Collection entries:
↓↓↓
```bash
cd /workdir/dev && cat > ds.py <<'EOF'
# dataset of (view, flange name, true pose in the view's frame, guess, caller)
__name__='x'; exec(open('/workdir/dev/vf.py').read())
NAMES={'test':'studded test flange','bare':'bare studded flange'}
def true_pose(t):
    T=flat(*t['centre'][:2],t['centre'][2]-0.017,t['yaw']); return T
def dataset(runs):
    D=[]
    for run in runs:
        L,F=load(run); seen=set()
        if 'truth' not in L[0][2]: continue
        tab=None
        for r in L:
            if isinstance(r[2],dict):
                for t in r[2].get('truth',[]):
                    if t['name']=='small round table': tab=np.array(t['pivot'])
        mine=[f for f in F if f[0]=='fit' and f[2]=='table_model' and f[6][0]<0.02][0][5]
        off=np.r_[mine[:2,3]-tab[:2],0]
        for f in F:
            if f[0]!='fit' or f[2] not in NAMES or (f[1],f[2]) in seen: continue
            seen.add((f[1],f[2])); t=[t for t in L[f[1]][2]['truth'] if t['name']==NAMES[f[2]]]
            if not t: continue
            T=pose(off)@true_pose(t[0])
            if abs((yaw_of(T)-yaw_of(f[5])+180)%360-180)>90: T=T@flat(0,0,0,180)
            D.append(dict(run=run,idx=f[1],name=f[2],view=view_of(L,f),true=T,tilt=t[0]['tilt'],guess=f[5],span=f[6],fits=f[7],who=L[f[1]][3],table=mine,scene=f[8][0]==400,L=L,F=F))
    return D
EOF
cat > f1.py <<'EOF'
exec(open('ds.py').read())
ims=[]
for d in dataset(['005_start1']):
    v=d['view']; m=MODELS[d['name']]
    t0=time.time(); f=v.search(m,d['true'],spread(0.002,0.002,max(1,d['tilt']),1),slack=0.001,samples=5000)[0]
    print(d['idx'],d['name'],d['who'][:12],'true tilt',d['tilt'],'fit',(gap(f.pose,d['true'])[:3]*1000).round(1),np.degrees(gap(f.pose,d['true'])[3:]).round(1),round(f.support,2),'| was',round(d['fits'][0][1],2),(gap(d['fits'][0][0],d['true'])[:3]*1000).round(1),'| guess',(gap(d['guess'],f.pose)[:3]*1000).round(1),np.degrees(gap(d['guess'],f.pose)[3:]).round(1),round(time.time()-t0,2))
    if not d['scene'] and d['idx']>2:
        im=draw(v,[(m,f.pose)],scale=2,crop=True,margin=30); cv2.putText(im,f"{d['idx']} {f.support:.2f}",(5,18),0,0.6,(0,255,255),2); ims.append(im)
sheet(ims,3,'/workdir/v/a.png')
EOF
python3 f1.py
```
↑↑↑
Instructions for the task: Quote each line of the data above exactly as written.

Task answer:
```bash
cd /workdir/dev && cat > ds.py <<'EOF'
# dataset of (view, flange name, true pose in the view's frame, guess, caller)
__name__='x'; exec(open('/workdir/dev/vf.py').read())
NAMES={'test':'studded test flange','bare':'bare studded flange'}
def true_pose(t):
    T=flat(*t['centre'][:2],t['centre'][2]-0.017,t['yaw']); return T
def dataset(runs):
    D=[]
    for run in runs:
        L,F=load(run); seen=set()
        if 'truth' not in L[0][2]: continue
        tab=None
        for r in L:
            if isinstance(r[2],dict):
                for t in r[2].get('truth',[]):
                    if t['name']=='small round table': tab=np.array(t['pivot'])
        mine=[f for f in F if f[0]=='fit' and f[2]=='table_model' and f[6][0]<0.02][0][5]
        off=np.r_[mine[:2,3]-tab[:2],0]
        for f in F:
            if f[0]!='fit' or f[2] not in NAMES or (f[1],f[2]) in seen: continue
            seen.add((f[1],f[2])); t=[t for t in L[f[1]][2]['truth'] if t['name']==NAMES[f[2]]]
            if not t: continue
            T=pose(off)@true_pose(t[0])
            if abs((yaw_of(T)-yaw_of(f[5])+180)%360-180)>90: T=T@flat(0,0,0,180)
            D.append(dict(run=run,idx=f[1],name=f[2],view=view_of(L,f),true=T,tilt=t[0]['tilt'],guess=f[5],span=f[6],fits=f[7],who=L[f[1]][3],table=mine,scene=f[8][0]==400,L=L,F=F))
    return D
EOF
cat > f1.py <<'EOF'
exec(open('ds.py').read())
ims=[]
for d in dataset(['005_start1']):
    v=d['view']; m=MODELS[d['name']]
    t0=time.time(); f=v.search(m,d['true'],spread(0.002,0.002,max(1,d['tilt']),1),slack=0.001,samples=5000)[0]
    print(d['idx'],d['name'],d['who'][:12],'true tilt',d['tilt'],'fit',(gap(f.pose,d['true'])[:3]*1000).round(1),np.degrees(gap(f.pose,d['true'])[3:]).round(1),round(f.support,2),'| was',round(d['fits'][0][1],2),(gap(d['fits'][0][0],d['true'])[:3]*1000).round(1),'| guess',(gap(d['guess'],f.pose)[:3]*1000).round(1),np.degrees(gap(d['guess'],f.pose)[3:]).round(1),round(time.time()-t0,2))
    if not d['scene'] and d['idx']>2:
        im=draw(v,[(m,f.pose)],scale=2,crop=True,margin=30); cv2.putText(im,f"{d['idx']} {f.support:.2f}",(5,18),0,0.6,(0,255,255),2); ims.append(im)
sheet(ims,3,'/workdir/v/a.png')
EOF
python3 f1.py
```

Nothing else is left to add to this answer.